However, it does not follow from that that it has to be mandatory for clerics. Even the idea that "exceptions" can be made proves it is not any sort of dogma, as exceptions cannot be made to dogma, only discipline.

"I am just a little surprised by the vehement rejection of the professor's thesis seemingly made on the assumption that it is indefensible."

Because it is. Likening it to "the revelation of a dogma" is simply ridiculous, and shows just how far these people are willing are to go. Like I said, I think it's a sign they are getting defensive. Especially the way things are going with the Orthodox, I have absolutely no fear that clerical celibacy is going to be "dogmatized"...and depending on how vocations work out East vs West after the inevitable reunion...I'm not at all sure that married priests will be "an exception" numerically, at least, anymore.

Like I said, it sounds to me like this is the same sort of thesis put forth in the Middle Ages during the conflict East vs West about leavened bread, shaving, etc.
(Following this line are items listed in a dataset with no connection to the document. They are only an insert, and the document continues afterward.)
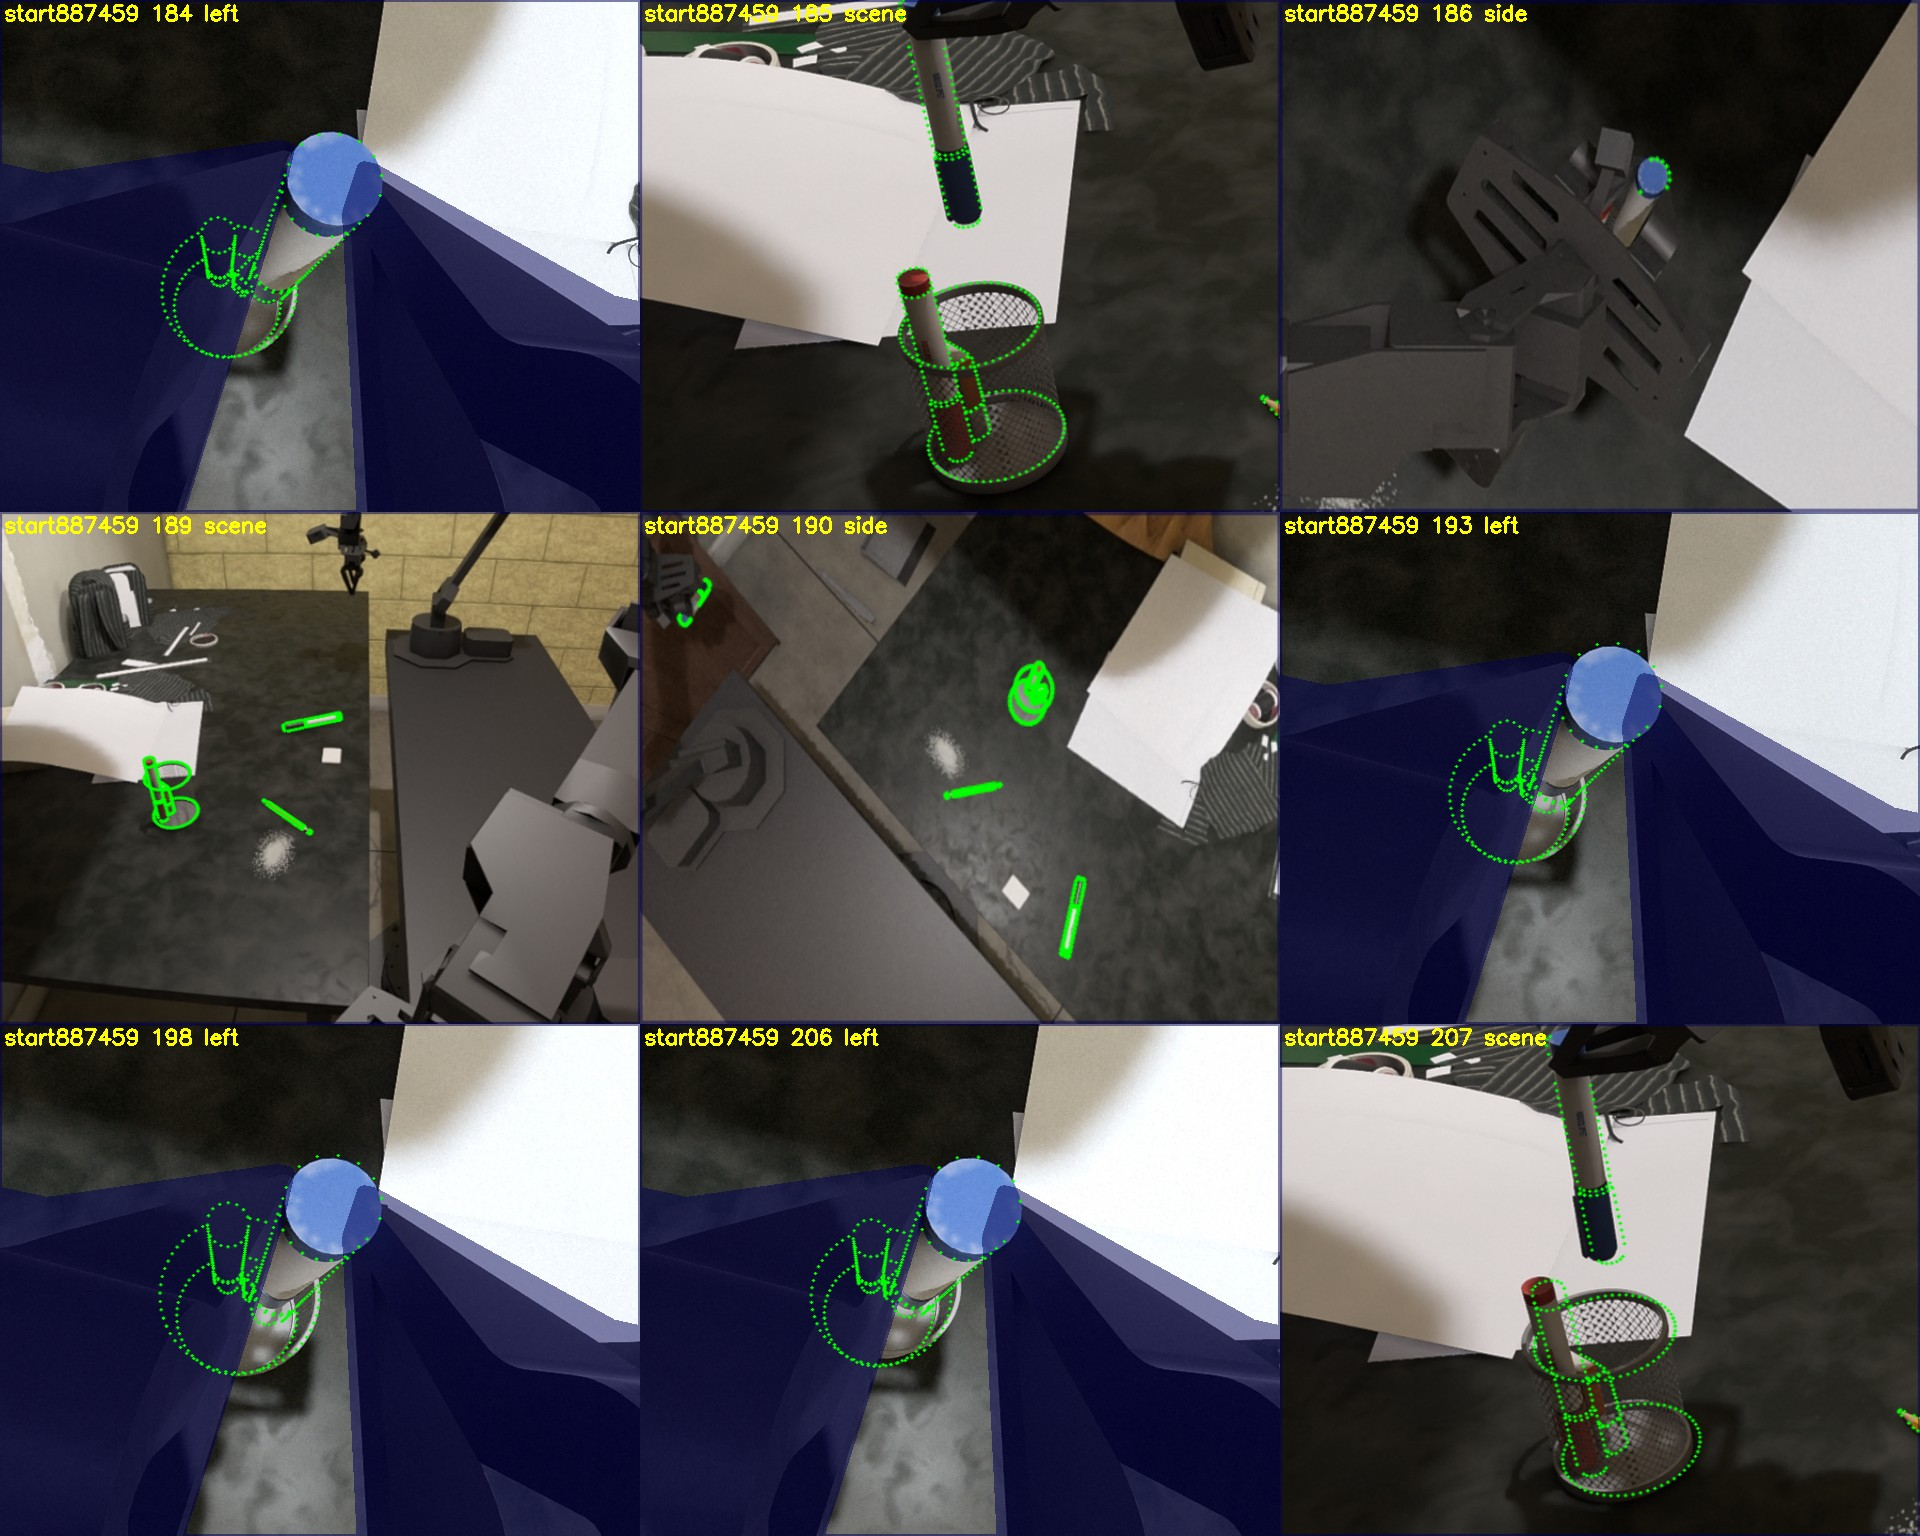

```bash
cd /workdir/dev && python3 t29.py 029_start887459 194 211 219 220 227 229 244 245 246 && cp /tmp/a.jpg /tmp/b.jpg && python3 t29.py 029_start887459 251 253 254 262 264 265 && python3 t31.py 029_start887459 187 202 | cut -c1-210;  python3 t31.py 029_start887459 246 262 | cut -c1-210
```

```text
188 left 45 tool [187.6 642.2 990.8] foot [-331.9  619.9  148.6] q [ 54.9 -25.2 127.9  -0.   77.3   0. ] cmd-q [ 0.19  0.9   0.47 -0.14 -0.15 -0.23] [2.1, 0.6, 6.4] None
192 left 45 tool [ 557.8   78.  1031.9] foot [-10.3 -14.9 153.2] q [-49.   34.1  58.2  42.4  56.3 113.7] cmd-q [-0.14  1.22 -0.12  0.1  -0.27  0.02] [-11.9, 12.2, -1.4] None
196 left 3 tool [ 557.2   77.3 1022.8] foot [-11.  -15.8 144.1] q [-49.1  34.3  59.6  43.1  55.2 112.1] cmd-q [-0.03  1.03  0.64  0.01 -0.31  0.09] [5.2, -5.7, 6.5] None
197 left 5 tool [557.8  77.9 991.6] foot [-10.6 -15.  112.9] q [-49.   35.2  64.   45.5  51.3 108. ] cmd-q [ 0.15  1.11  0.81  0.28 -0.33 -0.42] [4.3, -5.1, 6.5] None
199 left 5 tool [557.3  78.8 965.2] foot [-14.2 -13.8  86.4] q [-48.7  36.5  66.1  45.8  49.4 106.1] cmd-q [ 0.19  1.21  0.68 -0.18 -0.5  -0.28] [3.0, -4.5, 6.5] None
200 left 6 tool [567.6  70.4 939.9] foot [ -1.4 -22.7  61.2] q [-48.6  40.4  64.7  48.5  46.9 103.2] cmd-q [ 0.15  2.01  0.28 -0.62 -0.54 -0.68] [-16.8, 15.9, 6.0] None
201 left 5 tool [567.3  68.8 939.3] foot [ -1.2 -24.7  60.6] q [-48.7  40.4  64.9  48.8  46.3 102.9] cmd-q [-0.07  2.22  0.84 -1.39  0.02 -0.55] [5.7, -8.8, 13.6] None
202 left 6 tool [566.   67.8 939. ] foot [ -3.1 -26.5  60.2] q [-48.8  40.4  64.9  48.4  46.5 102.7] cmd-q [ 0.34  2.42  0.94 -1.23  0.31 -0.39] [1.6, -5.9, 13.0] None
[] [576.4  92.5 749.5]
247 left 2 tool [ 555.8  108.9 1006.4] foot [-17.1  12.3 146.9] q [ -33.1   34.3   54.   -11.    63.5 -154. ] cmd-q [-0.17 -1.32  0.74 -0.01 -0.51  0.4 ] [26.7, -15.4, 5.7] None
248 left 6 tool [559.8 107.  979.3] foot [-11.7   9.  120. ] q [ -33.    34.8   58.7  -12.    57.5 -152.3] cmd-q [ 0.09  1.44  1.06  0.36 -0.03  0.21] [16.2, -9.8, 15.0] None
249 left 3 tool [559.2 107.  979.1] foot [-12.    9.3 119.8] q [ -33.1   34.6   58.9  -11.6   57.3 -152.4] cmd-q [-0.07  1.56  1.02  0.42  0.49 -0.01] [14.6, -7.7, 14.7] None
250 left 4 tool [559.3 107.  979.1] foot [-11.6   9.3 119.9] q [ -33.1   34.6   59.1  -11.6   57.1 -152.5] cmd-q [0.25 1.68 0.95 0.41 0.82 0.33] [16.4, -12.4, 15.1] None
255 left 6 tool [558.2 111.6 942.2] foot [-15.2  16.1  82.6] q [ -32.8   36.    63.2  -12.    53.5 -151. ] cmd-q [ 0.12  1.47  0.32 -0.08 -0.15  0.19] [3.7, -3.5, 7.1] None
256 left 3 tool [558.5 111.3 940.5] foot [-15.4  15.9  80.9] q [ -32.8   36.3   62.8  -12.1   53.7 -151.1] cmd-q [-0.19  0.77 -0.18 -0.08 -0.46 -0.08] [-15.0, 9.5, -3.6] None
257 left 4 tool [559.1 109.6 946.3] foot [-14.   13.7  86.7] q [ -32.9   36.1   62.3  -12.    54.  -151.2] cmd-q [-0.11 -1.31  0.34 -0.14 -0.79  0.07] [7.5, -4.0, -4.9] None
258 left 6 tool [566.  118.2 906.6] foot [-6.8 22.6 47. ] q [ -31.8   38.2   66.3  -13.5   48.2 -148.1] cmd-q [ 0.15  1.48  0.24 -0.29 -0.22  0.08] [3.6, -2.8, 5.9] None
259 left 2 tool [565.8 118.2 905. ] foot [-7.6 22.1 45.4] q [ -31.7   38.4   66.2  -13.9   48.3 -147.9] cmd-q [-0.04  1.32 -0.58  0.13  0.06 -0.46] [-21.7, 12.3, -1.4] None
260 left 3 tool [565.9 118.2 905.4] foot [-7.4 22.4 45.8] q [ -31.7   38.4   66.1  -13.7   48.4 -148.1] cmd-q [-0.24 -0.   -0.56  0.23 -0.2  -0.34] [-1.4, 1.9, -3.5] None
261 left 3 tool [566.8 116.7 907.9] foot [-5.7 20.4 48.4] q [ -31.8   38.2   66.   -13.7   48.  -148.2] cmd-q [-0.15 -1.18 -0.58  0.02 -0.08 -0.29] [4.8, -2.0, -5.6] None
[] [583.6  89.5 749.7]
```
Catholics (and Orthodox, and maybe people in general) have this bizarre tendency to unnecessarily ramp up practical questions about prudential matters into the discourse of ideological absolutes (like I was saying about gun control in that other post, etc)

Anonymous said...

If one day I become a priest, I'm having sex with my wife as much as I can just to stick it to the idiots of the past.

I can't believe I just read that!

Jonathan said...

I was sent The Rorate Caeli article/blog yesterday and, well, now you see with your own eyes WHY reunion has yet to happen. It could have happened centuries ago (and I do believe for a time it did happen, but we split anew over some issues), but Latinization vs. De-Latinizations are always going to be the crux of the problem.

This article, from an Eastern Catholic perspective, adeptly refutes the "new defenders [who] argue for the discipline based primarily on historical grounds," including Cardinal Stickler:

http://www.east2west.org/mandatory_clerical_celibacy.htm

A Sinner said...

"If one day I become a priest, I'm having sex with my wife as much as I can just to stick it to the idiots of the past.

I can't believe I just read that!"

Ha! You're an Eastern Catholic, I assume? Or just waiting for the day when the Old Boys Club finally falls apart?

"This article, from an Eastern Catholic perspective, adeptly refutes the 'new defenders [who] argue for the discipline based primarily on historical grounds,' including Cardinal Stickler"

Thank you! A very good article, I'll have to do a review on it soon.

Just goes to show how far they're willing to go to maintain their stubborn spidery little world.

Try as they might, they cannot "academic" a doctrine into existence; nor use the past to prove that something is prudent to maintain in the present. And they might end up scuttling relations with the East in the process.

They need to get out of their ivory tower and into the real world.

George said...

"They need to get out of their ivory tower and into the real world."

reminds me of something you said once about 'all intellectuals being pseudo-intellectuals'

we shouldnt start any sort of anti-intellectualism of course, i myself am an amateur intellectual, so do you and many of the commentors seem to be

but i have a hard time respecting 'professional' intellectuals when the only difference between them and the amateurs seems to be that they get PAID for writing their half-baked ideas down, and supporting them with selectively quouted 'authorities' or sources...

i think that canon law should be reversed: NO ONE who has a doctorate in any subject should be allowed to become a bishop, at least not without exceptional permission

Pater, O.S.B. said...

Dear A Sinner,

So you've read Stickler's work?

A Sinner said...

"NO ONE who has a doctorate in any subject should be allowed to become a bishop, at least not without exceptional permission"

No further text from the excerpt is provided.